Bustling overpass area fretting over parking, I-10 widening fears

    Parking has long been an issue for a popular Perkins Road overpass area already flush with restaurants, bars and shops.

    With the area continuing to attract new retailers, some business owners are concerned the problem will only get worse. Even more worrisome to them is what will happen once work begins on the I-10 widening project.

    A new rooftop restaurant and bar, Bumsteers, is expected to open soon in the former Crispy Catch building near the overpass that’s been expanded to double its original size. New townhomes are also coming to the Zee Zee Gardens neighborhood.

    While existing area business owners are happy about the growth, they also want there to be more discussions about growing parking problems.

    “On the positive side, it’s great the area is getting a good shot in the arm with new restaurants and developments,” says area property owner Frank Sagnibene. “The bad side is there’s not enough parking.”

    Parking discussions, of late, have been about the new Bumsteers and its expanded building. Eric Carnegie, a co-owner of the new restaurant, declined comment.

    But the issue weighing heaviest on the minds of business owners is the impending expansion of I-10, which runs through the heart of the overpass area. City Pork owner Stephen Hightower, for example, has dedicated parking for his restaurant that he worries will be lost during construction.

    “We are extremely concerned when the I-10 widening comes that we won’t be able to use that parking,” Hightower says. “It’s very difficult for us to chart a path with the unknown. With other places moving into the area as well, parking is definitely a concern.”
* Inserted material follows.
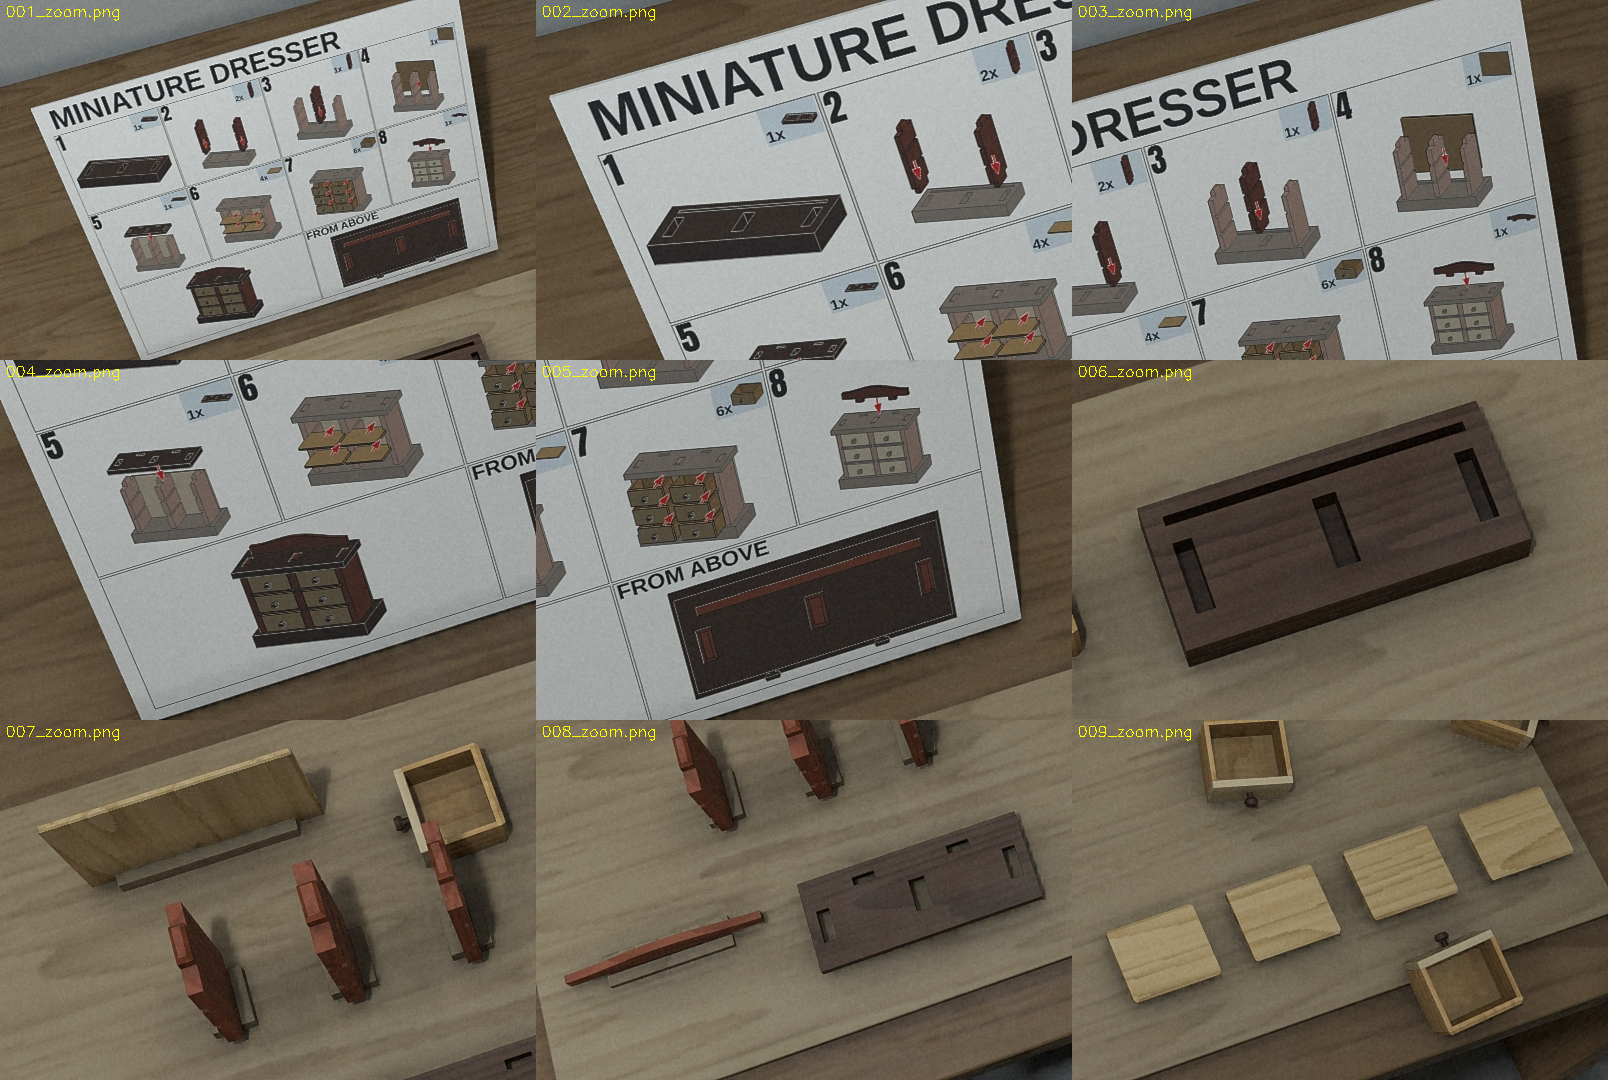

    George’s owner Smokie Bourgeois has similar concerns, saying, “There’s not going to be any parking when they bring all that equipment for the interstate. It’s going to be a total wipeout for the Perkins Road overpass area.”

    Progress, however, on the widening project has been slow so far, with actual construction not beginning anytime soon, so the threat of lost parking isn’t imminent.

    Meanwhile, as new developments open in the area, business owners need to work with each other on parking solutions, says Zippy’s owner Neal Hendrick, rather than repeat problems experienced in the past.

    “Parking has gotten better,” Hendrick says. “With Bumsteers coming in, that’s what everyone’s talking about. But everyone knows each other and works together. As long as it’s not a major problem, you can give up a parking spot here and there. One is fine, but 15—we have to talk.”